Enrique Baró • Director
“For me, film was a place of salvation”
- At long last, La película de nuestra vida, the feature debut by Enrique Baró, is being released in Spain, after being presented at the Seville Film Festival and screening at Barcelona's D'A
La película de nuestra vida [+see also:
interview: Enrique Baró
film profile] straddles the border between fiction and documentary, featuring nostalgia and cinephilia as its unifying elements. It was premiered in the New Waves section at Seville 2016, picked up a Special Mention at the recent D’A Film Festival in Barcelona and is now being released in Spanish theatres, distributed by Márgenes. Here, Enrique Baró, its director, screenwriter, producer and editor, lifts the lid on several aspects of the movie.
Cineuropa: In Spain, do you either have to self-produce or not make films at all?
Enrique Baró: I realised that if I went down the usual path of production and grants, I would end up losing the will to shoot, so as this was such a small film, I was overcome by a surge of courage – or recklessness – and I organised a simple shoot: we ended up making a film in the same way that my family used to record the images from their lives. It came about almost by chance, and people came on board the project in a natural, selfless way.
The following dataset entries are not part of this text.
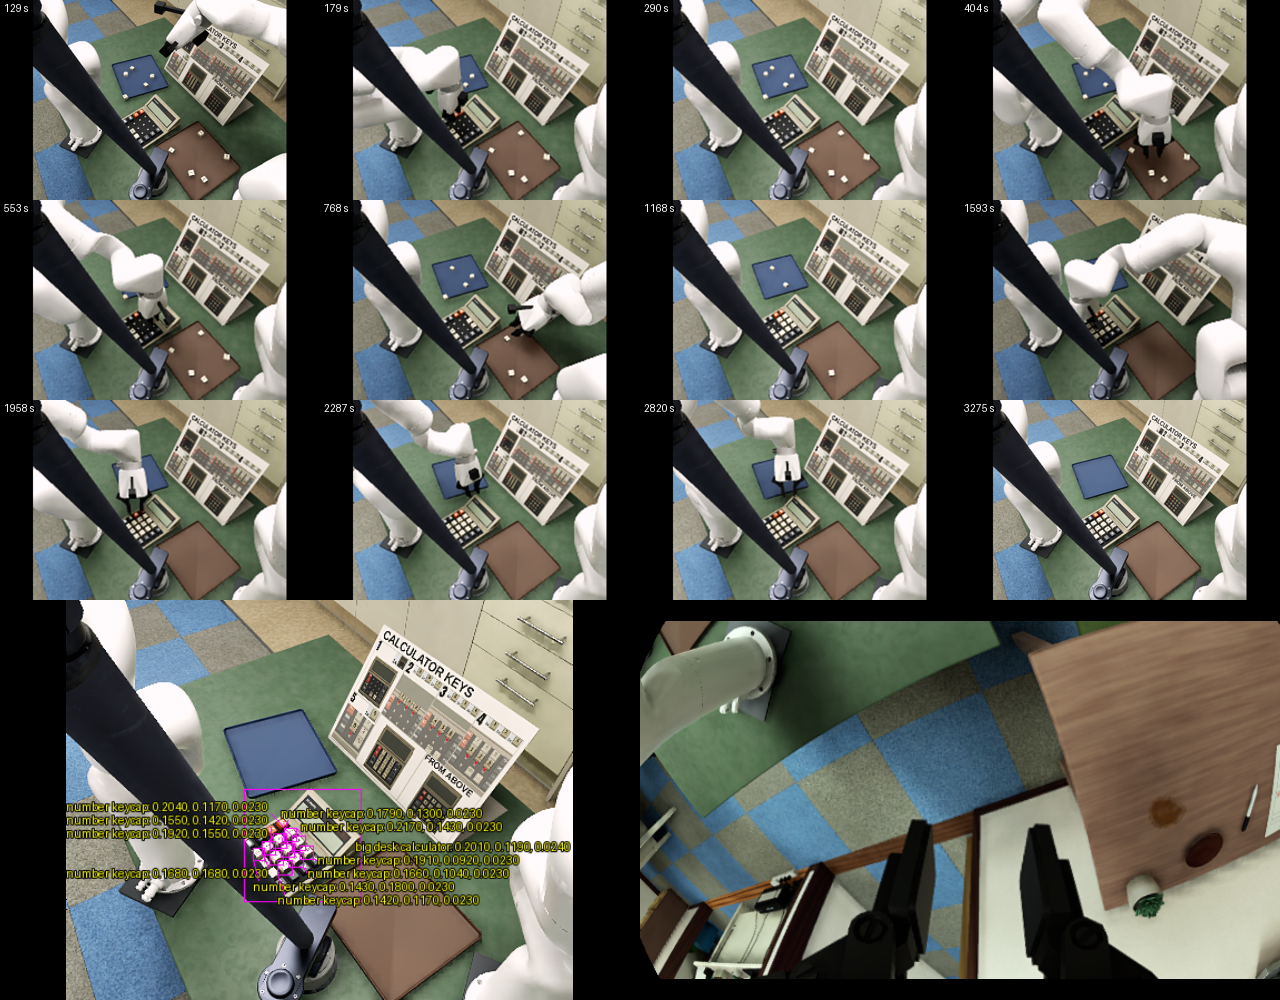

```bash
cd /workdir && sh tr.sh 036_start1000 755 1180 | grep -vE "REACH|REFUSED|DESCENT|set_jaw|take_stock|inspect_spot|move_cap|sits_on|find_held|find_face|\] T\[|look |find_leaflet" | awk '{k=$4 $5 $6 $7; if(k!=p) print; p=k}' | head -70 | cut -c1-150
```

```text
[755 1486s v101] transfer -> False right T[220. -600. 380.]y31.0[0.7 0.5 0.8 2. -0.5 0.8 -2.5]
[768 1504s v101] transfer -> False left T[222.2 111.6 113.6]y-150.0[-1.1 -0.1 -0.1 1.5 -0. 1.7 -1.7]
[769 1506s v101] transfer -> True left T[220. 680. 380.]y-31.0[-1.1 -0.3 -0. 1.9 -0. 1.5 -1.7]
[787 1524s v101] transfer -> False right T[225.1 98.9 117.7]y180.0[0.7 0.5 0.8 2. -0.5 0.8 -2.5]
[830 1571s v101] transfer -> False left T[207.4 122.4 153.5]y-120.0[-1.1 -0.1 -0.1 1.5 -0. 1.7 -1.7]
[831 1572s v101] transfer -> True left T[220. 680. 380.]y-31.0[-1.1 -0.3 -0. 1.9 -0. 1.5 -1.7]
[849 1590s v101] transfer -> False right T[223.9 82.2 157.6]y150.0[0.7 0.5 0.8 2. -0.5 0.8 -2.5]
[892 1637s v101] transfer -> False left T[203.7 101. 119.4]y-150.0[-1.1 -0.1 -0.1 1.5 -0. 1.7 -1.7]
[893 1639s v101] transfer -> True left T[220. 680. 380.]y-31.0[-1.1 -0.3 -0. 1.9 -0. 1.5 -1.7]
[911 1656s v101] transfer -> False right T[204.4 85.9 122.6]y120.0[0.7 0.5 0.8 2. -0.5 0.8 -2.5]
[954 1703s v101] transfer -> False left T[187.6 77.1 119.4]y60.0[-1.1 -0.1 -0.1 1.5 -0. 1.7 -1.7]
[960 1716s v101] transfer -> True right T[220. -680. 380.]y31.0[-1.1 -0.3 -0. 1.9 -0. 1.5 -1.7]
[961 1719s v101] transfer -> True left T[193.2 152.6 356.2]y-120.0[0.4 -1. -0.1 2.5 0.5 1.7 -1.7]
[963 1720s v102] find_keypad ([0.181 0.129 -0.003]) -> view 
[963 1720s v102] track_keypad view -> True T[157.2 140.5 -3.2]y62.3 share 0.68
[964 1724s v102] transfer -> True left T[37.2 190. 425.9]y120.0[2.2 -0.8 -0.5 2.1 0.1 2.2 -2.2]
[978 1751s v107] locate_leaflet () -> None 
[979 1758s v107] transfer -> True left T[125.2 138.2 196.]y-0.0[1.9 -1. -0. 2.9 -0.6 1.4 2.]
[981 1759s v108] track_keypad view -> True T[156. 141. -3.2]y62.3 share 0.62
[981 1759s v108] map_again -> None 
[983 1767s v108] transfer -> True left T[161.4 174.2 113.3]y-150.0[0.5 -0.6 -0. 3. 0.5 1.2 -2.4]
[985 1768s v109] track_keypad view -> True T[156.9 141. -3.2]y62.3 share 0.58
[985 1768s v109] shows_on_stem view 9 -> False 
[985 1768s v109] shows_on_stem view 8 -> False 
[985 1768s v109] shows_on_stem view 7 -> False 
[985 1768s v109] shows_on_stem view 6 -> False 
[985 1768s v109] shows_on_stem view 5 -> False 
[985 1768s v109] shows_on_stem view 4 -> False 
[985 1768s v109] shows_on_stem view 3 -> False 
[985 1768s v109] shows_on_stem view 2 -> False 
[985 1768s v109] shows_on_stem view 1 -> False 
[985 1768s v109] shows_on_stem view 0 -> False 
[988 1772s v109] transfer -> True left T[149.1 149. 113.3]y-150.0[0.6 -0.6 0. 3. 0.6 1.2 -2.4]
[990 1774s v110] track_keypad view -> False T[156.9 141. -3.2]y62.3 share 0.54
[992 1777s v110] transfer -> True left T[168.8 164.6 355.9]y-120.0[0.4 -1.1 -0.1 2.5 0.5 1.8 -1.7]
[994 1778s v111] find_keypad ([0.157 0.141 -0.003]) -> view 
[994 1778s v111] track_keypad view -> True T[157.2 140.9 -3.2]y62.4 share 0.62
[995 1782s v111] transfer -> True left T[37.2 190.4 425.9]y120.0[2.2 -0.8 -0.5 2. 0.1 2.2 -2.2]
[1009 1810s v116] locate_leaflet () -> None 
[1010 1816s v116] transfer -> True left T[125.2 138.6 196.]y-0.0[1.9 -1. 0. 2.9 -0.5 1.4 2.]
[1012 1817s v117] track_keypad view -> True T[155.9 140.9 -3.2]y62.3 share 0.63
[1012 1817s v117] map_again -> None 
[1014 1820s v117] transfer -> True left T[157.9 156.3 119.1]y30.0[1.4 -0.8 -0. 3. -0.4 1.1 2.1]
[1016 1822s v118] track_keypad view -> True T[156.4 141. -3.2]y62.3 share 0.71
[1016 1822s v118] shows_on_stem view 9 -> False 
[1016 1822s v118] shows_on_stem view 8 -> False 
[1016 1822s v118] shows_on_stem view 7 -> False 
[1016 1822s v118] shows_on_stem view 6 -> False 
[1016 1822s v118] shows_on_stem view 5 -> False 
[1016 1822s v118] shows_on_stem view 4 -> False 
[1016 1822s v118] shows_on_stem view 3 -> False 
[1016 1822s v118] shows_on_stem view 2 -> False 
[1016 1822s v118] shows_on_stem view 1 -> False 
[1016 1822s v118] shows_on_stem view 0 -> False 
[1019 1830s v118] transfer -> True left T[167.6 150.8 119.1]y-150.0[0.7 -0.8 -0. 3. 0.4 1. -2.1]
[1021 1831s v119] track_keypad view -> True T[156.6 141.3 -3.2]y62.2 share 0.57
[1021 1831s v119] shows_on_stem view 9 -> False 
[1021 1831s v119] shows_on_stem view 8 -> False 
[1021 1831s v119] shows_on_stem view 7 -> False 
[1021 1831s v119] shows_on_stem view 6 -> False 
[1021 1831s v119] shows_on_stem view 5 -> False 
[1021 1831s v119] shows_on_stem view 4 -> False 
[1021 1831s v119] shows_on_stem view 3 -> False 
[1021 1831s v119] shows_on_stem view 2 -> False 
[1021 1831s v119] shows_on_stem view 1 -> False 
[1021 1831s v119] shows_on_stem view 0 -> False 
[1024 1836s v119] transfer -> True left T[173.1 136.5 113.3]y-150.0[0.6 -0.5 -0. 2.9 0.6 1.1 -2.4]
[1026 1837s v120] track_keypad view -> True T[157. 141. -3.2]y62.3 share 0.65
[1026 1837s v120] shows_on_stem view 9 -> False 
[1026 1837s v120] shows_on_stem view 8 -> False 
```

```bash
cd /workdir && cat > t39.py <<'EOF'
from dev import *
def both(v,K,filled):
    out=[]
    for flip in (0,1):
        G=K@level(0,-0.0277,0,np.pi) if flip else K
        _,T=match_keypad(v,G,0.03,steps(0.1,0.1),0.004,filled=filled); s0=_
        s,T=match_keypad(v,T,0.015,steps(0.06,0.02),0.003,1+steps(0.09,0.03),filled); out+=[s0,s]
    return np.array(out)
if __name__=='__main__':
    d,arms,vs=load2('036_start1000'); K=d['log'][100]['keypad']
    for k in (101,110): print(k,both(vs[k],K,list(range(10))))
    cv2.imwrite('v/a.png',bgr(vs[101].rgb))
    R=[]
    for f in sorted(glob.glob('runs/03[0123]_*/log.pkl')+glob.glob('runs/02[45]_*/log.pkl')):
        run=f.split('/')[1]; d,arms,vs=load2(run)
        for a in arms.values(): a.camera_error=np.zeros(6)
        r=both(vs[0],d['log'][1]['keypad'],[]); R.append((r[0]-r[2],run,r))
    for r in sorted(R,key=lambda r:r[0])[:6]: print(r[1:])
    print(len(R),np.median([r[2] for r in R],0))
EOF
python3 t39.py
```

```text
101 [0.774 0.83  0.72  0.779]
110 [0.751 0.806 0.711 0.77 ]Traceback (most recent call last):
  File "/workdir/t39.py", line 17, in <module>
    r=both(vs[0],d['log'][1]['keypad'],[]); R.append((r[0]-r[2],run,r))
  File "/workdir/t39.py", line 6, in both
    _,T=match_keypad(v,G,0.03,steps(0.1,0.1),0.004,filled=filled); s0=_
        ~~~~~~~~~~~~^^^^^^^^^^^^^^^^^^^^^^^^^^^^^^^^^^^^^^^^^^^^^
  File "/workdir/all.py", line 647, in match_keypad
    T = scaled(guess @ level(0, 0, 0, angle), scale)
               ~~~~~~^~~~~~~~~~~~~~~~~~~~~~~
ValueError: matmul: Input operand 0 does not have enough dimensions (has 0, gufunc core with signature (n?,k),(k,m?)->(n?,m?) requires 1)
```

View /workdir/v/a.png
This is one of the strong points of the system as well as one of the obstacles: we were able to make this film, but another debate would be whether or not this system is sustainable.
Why use your own family as a storyline?
You can never have enough movies that talk about experiences: it’s an inexhaustible gold mine. Jaime Gil de Biedma used to say that the only theme there is is “me and the passage of time”. I’m a shy person, and I’m surprised that I shot such a personal and autobiographical movie: it’s made up of elements that I could control fully.
Summer is a state of mind in your film.
Absolutely, despite the fact that it was filmed in May: we created a whole summer in one week, so we treated ourselves to one more in our lives. The editing was done in the winter, so in the process I indulged myself in some nice summery moments.
Fiction and reality constantly intertwine in the film.
That wasn’t constructed, because that’s how I always experienced it in that house. It’s a house that was built by my grandfather in 1950, and he had nine-and-a-half-millimetre films at that time, which we had fun with in a very natural way, enjoying ourselves and playing, as the act of recording formed part of our entertainment. We’ve always tried to capture those moments: I saw my father and grandfather doing that constantly.
In your movie, cinephilia is not just something that saves you from reality, but also acts as a calendar of your life: you remember your existence through film.
I’ve already positioned film in more of an adult place, but I started out making cinema because it was a place of complete salvation, a place that contained all the possible art of poetry, the refuge of the dark room, a place that was not so different to real life. And for me, actors are like a secular group of saints.
Is nostalgia the driving force behind La película de nuestra vida?
Yes, but there’s something therapeutic about it: I suffer from nostalgia, and that’s why it was necessary to work with a constructive form of it, not one that was indulgent, exhilarating or backward-looking, but rather one that would serve to recall and relive those days, activating them in the present. We mustn’t forget to continue enjoying ourselves, as in 20 years’ time, we will look back and remember this moment as a pleasant one. The characters in my film are always enjoying the moment.